John Khoury appealed.
The Texas Appellate Court reviewed the Texas Statute of Frauds, providing that debt agreements must be written and signed. You can read it at TBCC 26.01(a)(1) and (2), and 26.01(b)(2): http://www.statutes.legis.state.tx.us/Docs/BC/htm/BC.26.htm.
Seems clear enough. The law requires a signed writing. There was no written paper agreement; there was no signature.
However, there was an email chain that basically ended with “We are in agreement.” The last email from Tomlinson does not contain Tomlinson’s name in the body of the text he wrote. But his name and email address do appear in the “From” field of the email.
The Appellate Court started by evaluating the Uniform Electronic Transactions Act as adopted in Texas at TBCC 322.001 – 021: http://www.statutes.legis.state.tx.us/Docs/BC/htm/BC.322.htm. UETA was added 10 years ago to remove barriers to electronic transactions by setting an expansive view of what constitutes electronic writings, records and signatures. The goal was to adopt our now-common practice of foregoing paper in favor of emails, texts and similar.
It took the Court three full single-line pages to analyze this one issue and conclude that a signature block in an email performs the same authenticating function as a “From” field. Consequently, the Court concluded that the email satisfied the definition of a writing and signature; the Statute of Frauds could not be used to avoid enforcement of the agreement.
John Khoury won his appeal; Prentis Tomlinson owes him $400,000 plus attorneys fees. Whether or not Khoury will be able to collect his Judgment is an entirely different matter. See Khoury v. Tomlinson, Case No. 01-16-00006-CV, First District Harris County Court of Appeals, December 22, 2016: https://casetext.com/case/khoury-v-tomlinson.
Lessons
learned:
1. Our Texas Statute of Frauds has been hijacked. Writings and signatures are no longer strictly required. Emails can be sufficient to create binding agreements
2. If
emails suffice, then I suppose so do texts, social media, chat rooms, bulletin
boards and similar e-platforms where one can identify who is communicating and
agreements can be made electronically without paper or ink signatures.

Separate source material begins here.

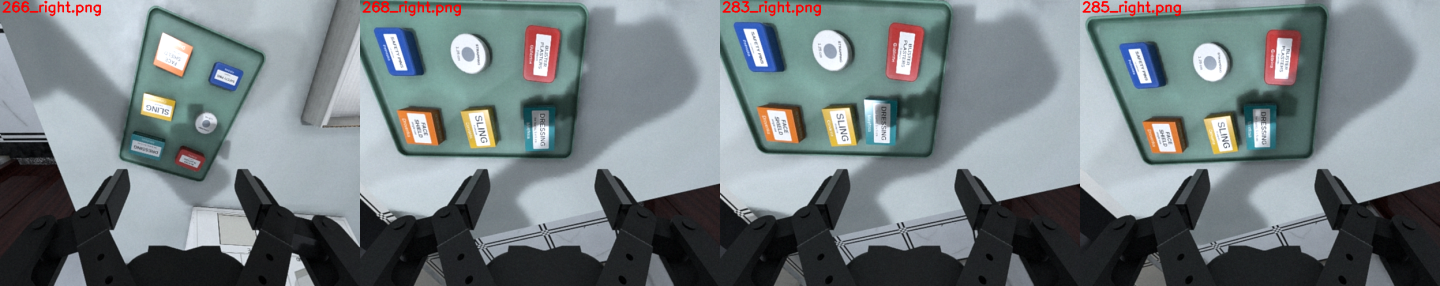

3. However – the Fort Worth Court of Appeals reached an opposite conclusion in 2011 and decided that an email was insufficient to serve as a “signature.” See Cunningham v. Zurich American Ins Co: http://caselaw.findlaw.com/tx-court-of-appeals/1580444.html.
4. The B/L: be careful with email agreements and instead, until we have more guidance from our legislators or Supreme Court, insist on old-fashioned, ink-signed contracts, leases, amendments, loan docs, release and settlement agreements, and everything else related to what we do. Don’t type “agreed” in an email or similar unless you are prepared to be bound.
Reprinted with the
permission of North Texas Commercial Association of REALTORS®,
Inc.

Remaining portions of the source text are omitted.